Der Aufschwung in Deutschland verlaufe weiterhin robust, lobt das Institut. Er habe an Breite gewonnen und vieles deute darauf hin, dass sich die Expansion zum Jahresende 2010 hin sogar noch einmal beschleunigen werde. Dazu dürfte auch beitragen, dass viele Unternehmen Investitionen vorziehen, um die noch bis Ende 2010 geltenden günstigen Abschreibungsbedingungen zu nutzen. Vor diesem Hintergrund erwartet das RWI eine Zunahme des Bruttoinlandsprodukts in diesem Jahr um 3,7 %.
Die Chancen stünden somit nicht schlecht, dass sich der Aufschwung im Jahr 2011 fortsetzt. Zwar erwarten die RWI-Experten, dass die Weltwirtschaft eher verhalten wachsen und damit die deutsche Wirtschaft weniger anschieben werde als 2010. Die übrigen Komponenten der Inlandsnachfrage würden hingegen insgesamt gesehen bei steigender Beschäftigung und zunehmender Kapazitätsauslastung ähnlich kräftig zunehmen wie 2010, so die Ökonomen.
Stimulierend dürften sich nach Meinung der Essener Experten die bis zum Ende des Prognosezeitraums niedrigen Zinsen auswirken. Auch sei bei weiter steigender Beschäftigung und aufgrund des weitgehenden Abbaus der Kurzarbeit ein stärkerer Anstieg der Effektivlöhne und damit der Arbeitnehmereinkommen zu erwarten.
Die Essener erwarten sich davon einen beschleunigten Anstieg der privaten Konsumausgaben. Dämpfend auf die Konjunktur wirke sich allerdings aus, dass die Beiträge zur gesetzlichen Kranken- sowie zur Arbeitslosenversicherung zum Jahresbeginn 2011 angehoben werden. Zudem habe die Finanzpolitik den Ausstieg aus den konjunkturstützenden Maßnahmen vollzogen und ein Sparpaket verabschiedet, aufgrund dessen die steuerliche Belastung steigt, einige Sozialleistungen gestrichen werden und der Staatsverbrauch nur verhalten zunehmen dürfte.
Unter dem Strich, so das Institut, werde die Expansion gegenüber 2010 an Tempo verlieren. Der Anstieg des BIP werde 2,5 % betragen, wobei 1,5 Prozentpunkte auf statistische Gründe zurückzuführen seien.

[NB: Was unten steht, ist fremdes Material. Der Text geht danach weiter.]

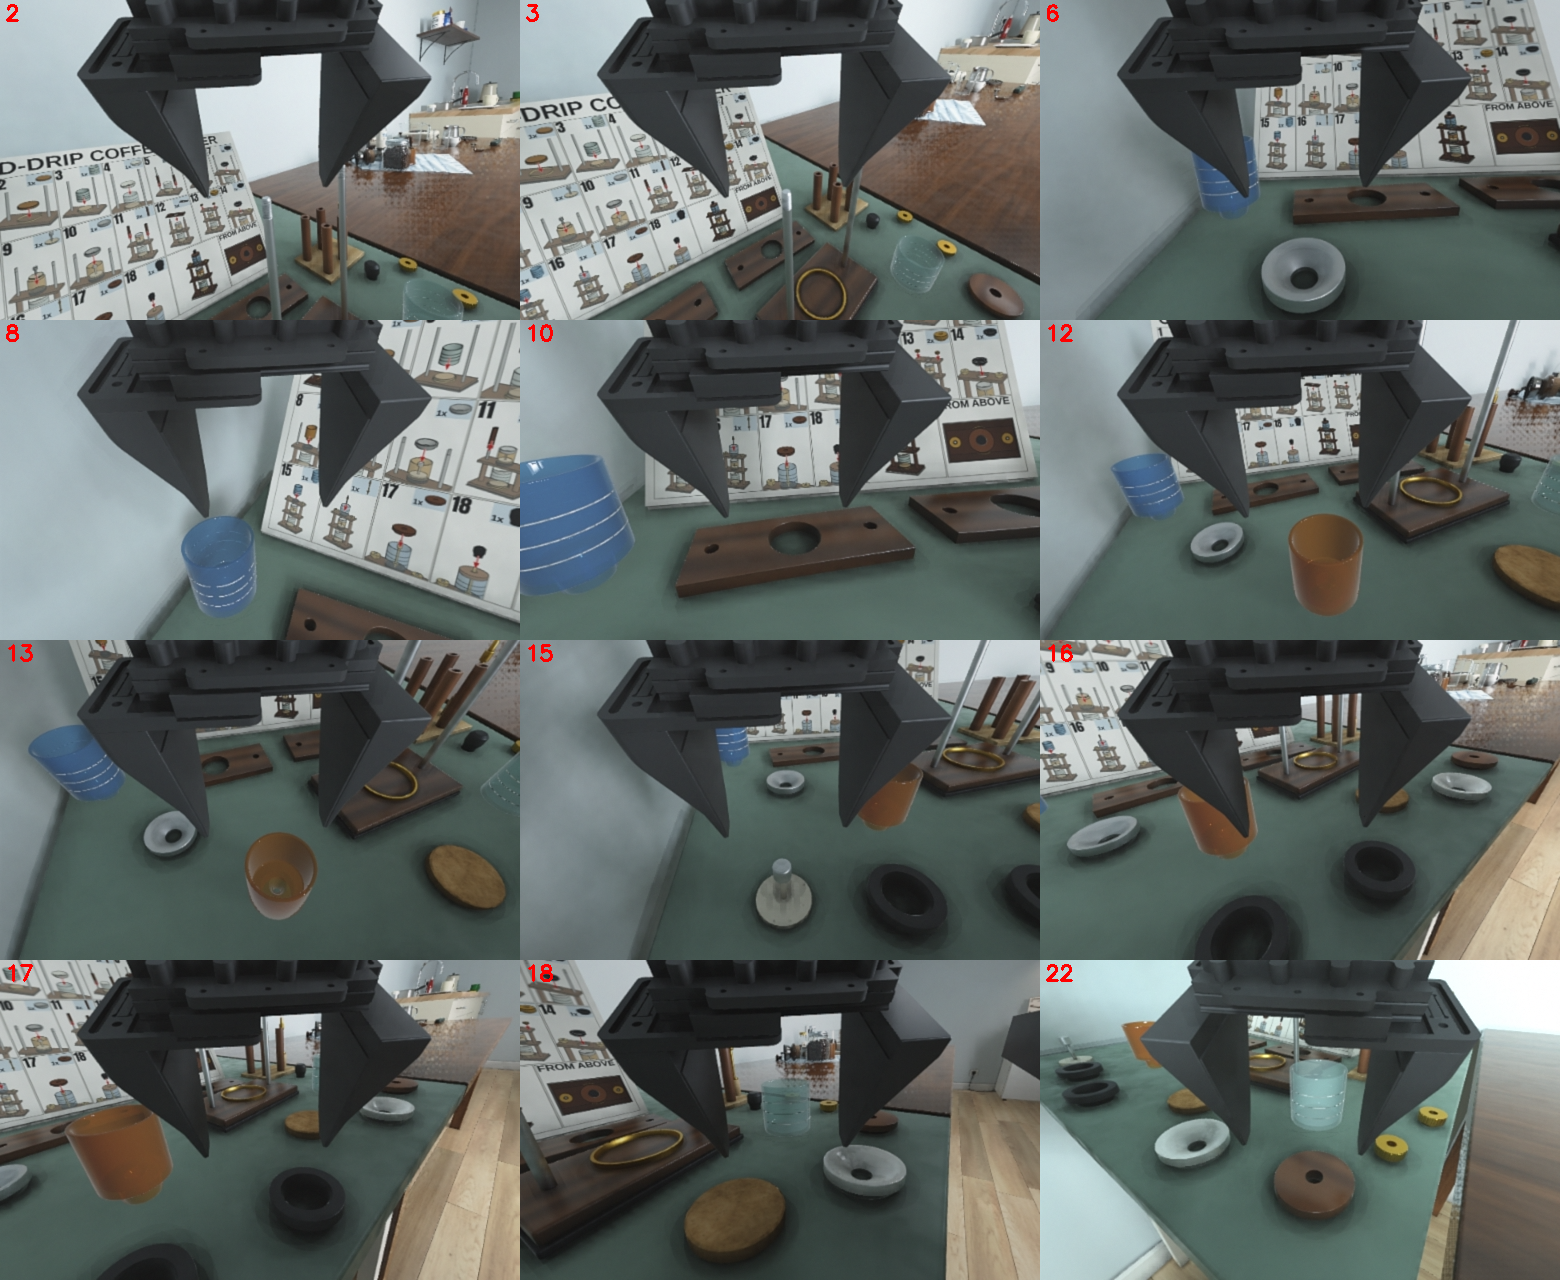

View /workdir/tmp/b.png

Diese Prognose sei jedoch mit beträchtlichen Risiken behaftet, warnen die RWI-Ökonomen. Keineswegs überwunden sei zum Beispiel die Immobilienkrise in den USA. Auch die hartnäckig hohe Arbeitslosigkeit dort könne die private Konsumnachfrage und damit die Expansion der Weltwirtschaft stärker dämpfen als erwartet. Noch bedeutsamer für Deutschland aber seien die Risiken der Staatsschuldenkrise im Euro-Raum. Hier bestehe die Gefahr, dass weitere Länder außer Griechenland und Irland sich am Kapitalmarkt nicht mehr refinanzieren können und unter den Rettungsschirm der EU schlüpfen müssen.
Die Kerninflation sehen die Ökonomen des RWI weiterhin unter 1 % bei nur geringfügiger Beschleunigung Anstiegs. Einerseits werden die Lohnstückkosten zwar voraussichtlich steigen, andererseits dürften die Einfuhrpreise im Jahresverlauf sinken. Im Jahresdurchschnitt erwartet das RWI deshalb eine Inflationsrate von 1,6 %.

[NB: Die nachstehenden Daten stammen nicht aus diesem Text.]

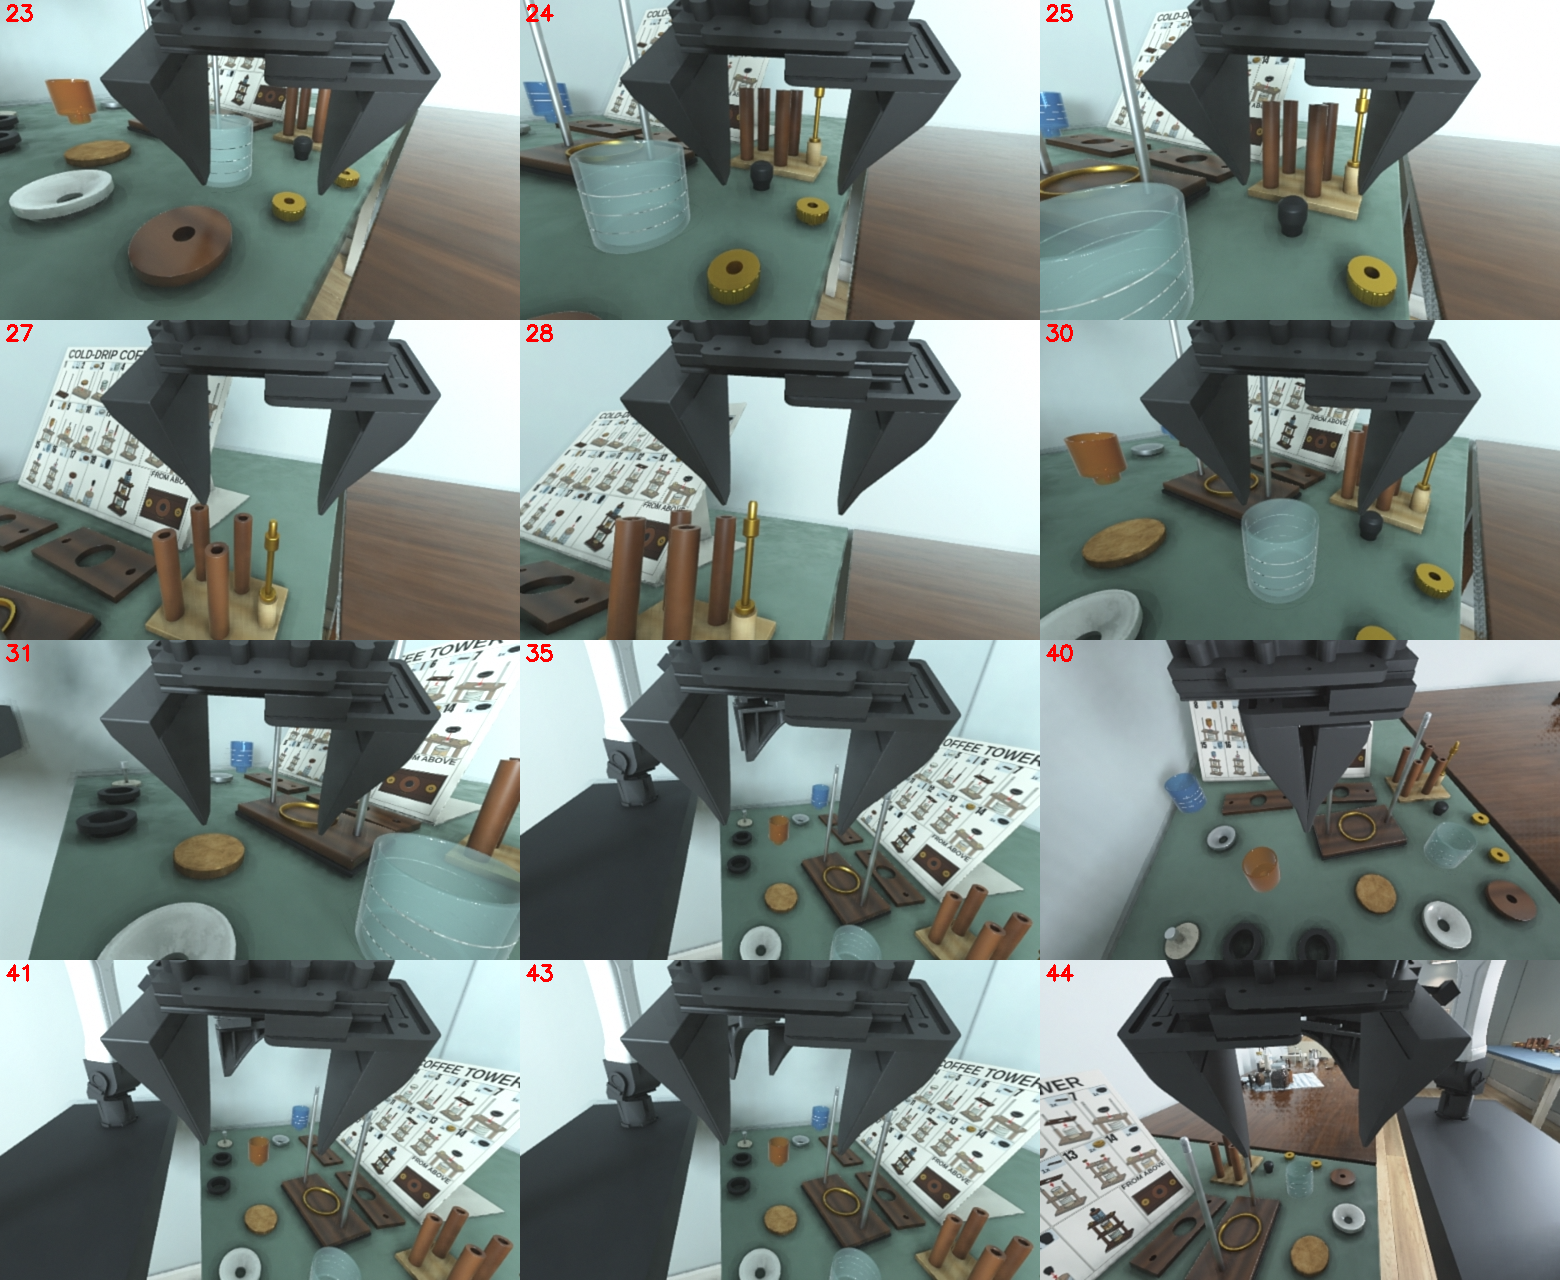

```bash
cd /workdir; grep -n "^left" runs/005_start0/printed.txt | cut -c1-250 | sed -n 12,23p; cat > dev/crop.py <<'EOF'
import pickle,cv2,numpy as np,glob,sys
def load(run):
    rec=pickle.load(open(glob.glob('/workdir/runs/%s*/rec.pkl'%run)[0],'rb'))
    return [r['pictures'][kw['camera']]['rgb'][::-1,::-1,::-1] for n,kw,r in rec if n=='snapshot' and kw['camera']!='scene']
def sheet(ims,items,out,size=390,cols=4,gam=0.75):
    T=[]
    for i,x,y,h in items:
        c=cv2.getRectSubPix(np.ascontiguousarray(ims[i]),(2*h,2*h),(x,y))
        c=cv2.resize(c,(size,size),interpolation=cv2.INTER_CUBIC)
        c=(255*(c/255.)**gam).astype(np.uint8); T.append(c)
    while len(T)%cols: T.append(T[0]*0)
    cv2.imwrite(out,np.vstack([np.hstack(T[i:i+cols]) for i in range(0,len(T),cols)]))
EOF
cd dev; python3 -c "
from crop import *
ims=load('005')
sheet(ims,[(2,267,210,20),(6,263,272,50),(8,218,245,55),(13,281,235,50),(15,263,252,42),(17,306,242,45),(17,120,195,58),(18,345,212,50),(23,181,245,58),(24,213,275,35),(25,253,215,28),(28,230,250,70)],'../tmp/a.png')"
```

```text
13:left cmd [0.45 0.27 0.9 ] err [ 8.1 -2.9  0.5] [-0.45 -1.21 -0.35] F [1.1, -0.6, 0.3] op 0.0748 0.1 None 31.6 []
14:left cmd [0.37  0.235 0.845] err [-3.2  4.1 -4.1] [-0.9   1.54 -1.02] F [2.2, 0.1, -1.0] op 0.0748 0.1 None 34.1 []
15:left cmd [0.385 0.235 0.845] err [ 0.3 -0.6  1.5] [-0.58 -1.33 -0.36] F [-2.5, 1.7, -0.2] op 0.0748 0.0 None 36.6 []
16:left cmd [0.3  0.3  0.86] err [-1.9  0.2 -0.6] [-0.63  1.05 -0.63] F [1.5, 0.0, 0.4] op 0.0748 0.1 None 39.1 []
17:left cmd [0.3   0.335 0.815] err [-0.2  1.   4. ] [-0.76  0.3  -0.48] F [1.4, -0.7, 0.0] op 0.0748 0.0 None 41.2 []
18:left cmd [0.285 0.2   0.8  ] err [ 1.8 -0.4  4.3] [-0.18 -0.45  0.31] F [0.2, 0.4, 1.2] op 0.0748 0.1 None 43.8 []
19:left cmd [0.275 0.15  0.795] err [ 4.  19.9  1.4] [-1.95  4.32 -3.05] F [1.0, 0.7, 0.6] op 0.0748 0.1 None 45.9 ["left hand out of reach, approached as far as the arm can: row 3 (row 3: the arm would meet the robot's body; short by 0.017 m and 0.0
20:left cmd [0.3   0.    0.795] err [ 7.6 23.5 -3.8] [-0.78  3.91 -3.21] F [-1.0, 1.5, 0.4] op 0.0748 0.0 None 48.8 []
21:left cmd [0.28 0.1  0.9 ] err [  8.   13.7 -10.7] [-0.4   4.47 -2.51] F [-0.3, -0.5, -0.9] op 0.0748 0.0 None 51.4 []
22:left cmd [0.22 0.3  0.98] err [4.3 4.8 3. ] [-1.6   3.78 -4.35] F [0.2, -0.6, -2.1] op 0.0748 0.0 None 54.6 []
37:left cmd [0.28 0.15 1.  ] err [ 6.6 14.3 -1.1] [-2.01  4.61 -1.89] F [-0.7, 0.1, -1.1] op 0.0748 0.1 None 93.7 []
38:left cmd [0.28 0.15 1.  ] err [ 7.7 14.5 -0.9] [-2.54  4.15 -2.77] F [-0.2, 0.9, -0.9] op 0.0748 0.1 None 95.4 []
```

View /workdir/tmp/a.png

Die Lage am Arbeitsmarkt wird sich laut Prognose bei der erwarteten Produktionsentwicklung weiter günstig entwickeln. Im Jahresdurchschnitt werde die registrierte Arbeitslosigkeit voraussichtlich unter 3 Millionen und die Arbeitslosenquote auf 7,0 % sinken. Dieses Jahr werde die Arbeitslosenquote im Schnitt bei 7,7 % landen.
Auch die Lage der öffentlichen Haushalte wird sich nach Meinung der Essener Experten weiter verbessern. Die Staatseinnahmen steigen derzeit dank des anhaltenden Konjunkturaufschwungs bereits kräftig. Zudem wirken die Maßnahmen zur Haushaltskonsolidierung. Das Budgetdefizit des Staates dürfte laut RWI vor diesem Hintergrund merklich auf 2,5 % in Relation zum Bruttoinlandsprodukt zurückgehen.